SCHMELING had imitated Jack Dempsey's style. He fought out of a sort of crouch, but wasn't able to bob and weave as the old Mauler did. The style seemed suited to him, but it wasn't developed. His handlers wanted to turn him into a more upright fighter. Not immediately. Against Paulino, the crouch was still in evidence, but while training for Sharkey it was almost entirely abandoned. There has been too much puttering and tinkering with Schmeling. He is essentially a fighter and not a boxer. He should be made to fight and not box. Sharkey has forgotten more about the mechanics of fisticuffs than Schmeling will ever know. But skill, of course, isn't essential in the winning of a heavyweight championship. Sullivan, Jeffries and Dempsey proved that. But, without boxing ability, you must have ruggedness, aggressiveness and a real punch. With the punch must go not only power but accuracy. Max's next fight was with Paulino. He won the decision in fifteen rounds, giving the Basque a terrible beating in the last five, a beating that turned Paulino into a bloody and mangled object. But again the same objections found in the Risko fight held good here. For the first ten rounds it was a miserable exhibition, with the men standing off to beat and pawing away without doing much damage. In short, it took two-thirds of the fight for Max to find how to penetrate the burly Spaniard's awkward guard. That doesn't seem to me an indication of exceeding smartness.

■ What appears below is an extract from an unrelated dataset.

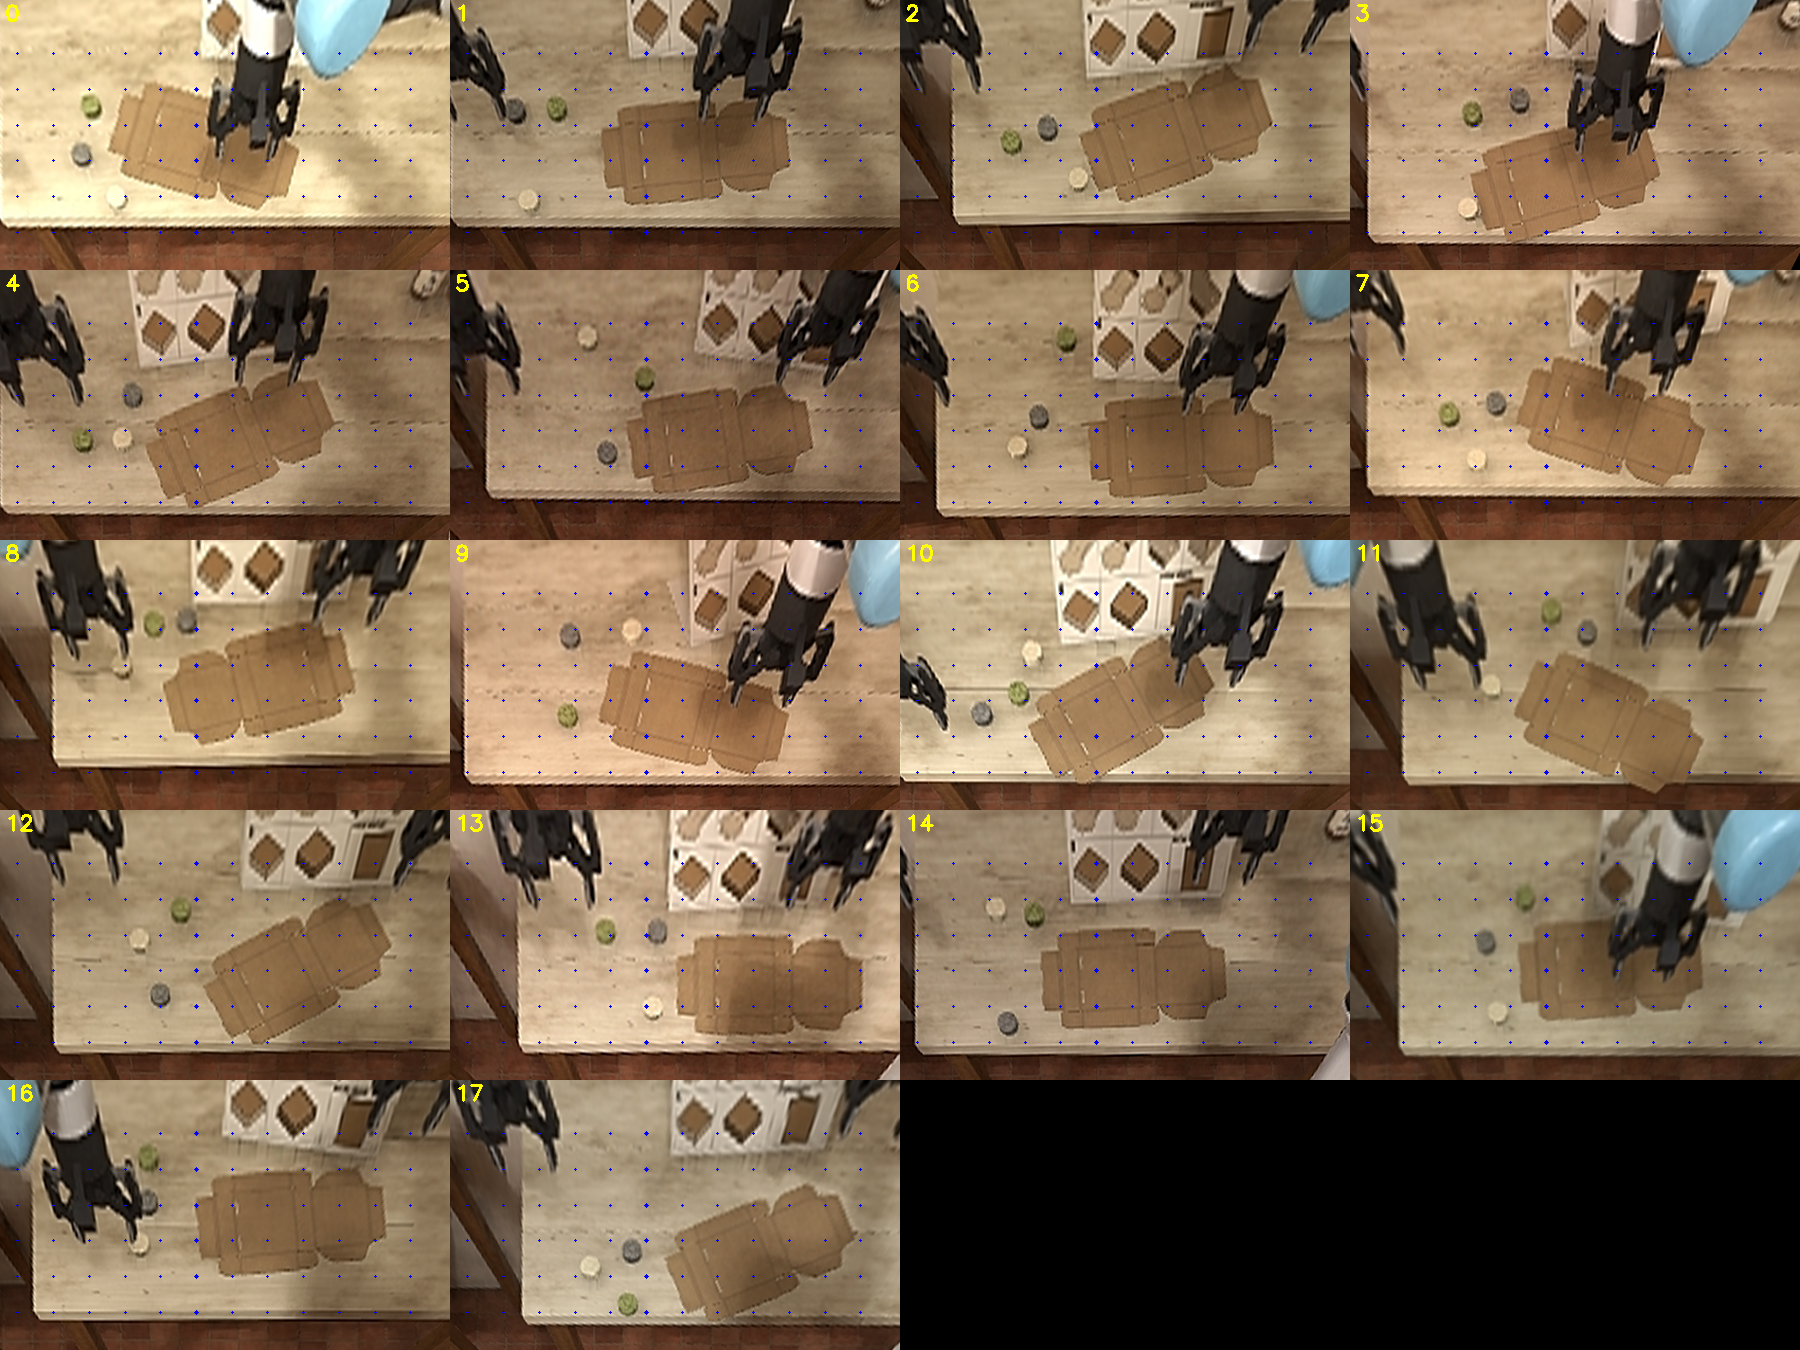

Still, the interest in foreign fighters, and particularly the fact that Schmeling was the first championship contender to come out of Germany, helped push him along rapidly. He has color and an interesting style, and his marked physical resemblance to Dempsey—aside from his style—added to the publicity that was given him. Had he kept in harness after his fight with Paulino, the Teuton might have proved considerably. But trouble with Arthur Bülow, his former manager, interfered with his return home. He didn't want to fight because Bülow held a contract that permitted him to collect one-third of Schmeling's earnings. So instead of boxing regularly, Max took to the gymnasiums and vaudeville theatres of Germany. That year of comparative idleness didn't do him any good. I have said frequently that a boxer must fight to keep in proper shape. All the sparring practice in the world can't take the place of a few keenly contested bouts for getting a man in real trim. Schmeling didn't have those fights, and he did himself a lot of harm by his abstinence.
Still, his knockout victory over Risko brought him continued praise. Most of the boxing writers thought that John was washed up physically, but his fine fights with Von Porat, Campolo and others proved that this was not true. So Schmeling's triumph began to assume greater and greater proportions. Eventually, Max was recognized as the leading contender for the title Gene Tunney had left vacant. The New York State Athletic Commission rescinded the ban it had placed on him for refusing a scheduled match with Phil Scott and decided to recognize the winner of a Sharkey-Schmeling bout as heavyweight champion of the world. It seems rather extraordinary, when you stop to think of it, that a man who had really accomplished so little should have been given that opportunity. There were two reasons of course—the lack of good big men and the fact that Schmeling was the best fighter in Europe.

I WATCHED the Black Uhlan very carefully in training. As a man who has conditioned fighters for forty years, I think I can see what the average observer misses. Max was badly trained. He did little road work, no bag punching and much less boxing than he should have done. I imagine the automobile accident he suffered in Europe harmed his legs, and it was felt that too much road work would do him no good. People who know what must be done to get a fighter in shape understand that a training period without lots of road work is so much wasted time.